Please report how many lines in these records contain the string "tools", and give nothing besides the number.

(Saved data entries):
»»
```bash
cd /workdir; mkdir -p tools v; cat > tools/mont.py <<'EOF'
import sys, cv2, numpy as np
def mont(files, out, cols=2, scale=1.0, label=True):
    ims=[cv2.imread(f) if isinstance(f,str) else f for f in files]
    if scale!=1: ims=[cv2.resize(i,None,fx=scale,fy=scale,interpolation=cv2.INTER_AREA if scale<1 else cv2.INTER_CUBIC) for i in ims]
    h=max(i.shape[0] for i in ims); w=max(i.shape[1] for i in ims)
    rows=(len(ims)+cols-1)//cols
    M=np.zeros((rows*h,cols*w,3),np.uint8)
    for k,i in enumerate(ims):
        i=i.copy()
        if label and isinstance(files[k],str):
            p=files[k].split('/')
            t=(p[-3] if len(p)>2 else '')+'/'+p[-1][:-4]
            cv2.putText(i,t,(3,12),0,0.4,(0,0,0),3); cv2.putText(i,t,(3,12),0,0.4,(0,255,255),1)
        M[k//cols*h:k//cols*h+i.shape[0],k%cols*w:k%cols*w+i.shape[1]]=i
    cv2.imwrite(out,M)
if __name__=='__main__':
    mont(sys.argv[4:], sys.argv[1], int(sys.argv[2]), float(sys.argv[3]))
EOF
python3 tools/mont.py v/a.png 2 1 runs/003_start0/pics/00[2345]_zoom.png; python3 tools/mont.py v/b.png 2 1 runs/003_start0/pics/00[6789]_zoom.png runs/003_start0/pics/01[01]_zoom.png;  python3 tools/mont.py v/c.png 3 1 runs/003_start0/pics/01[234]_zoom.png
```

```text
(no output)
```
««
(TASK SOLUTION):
2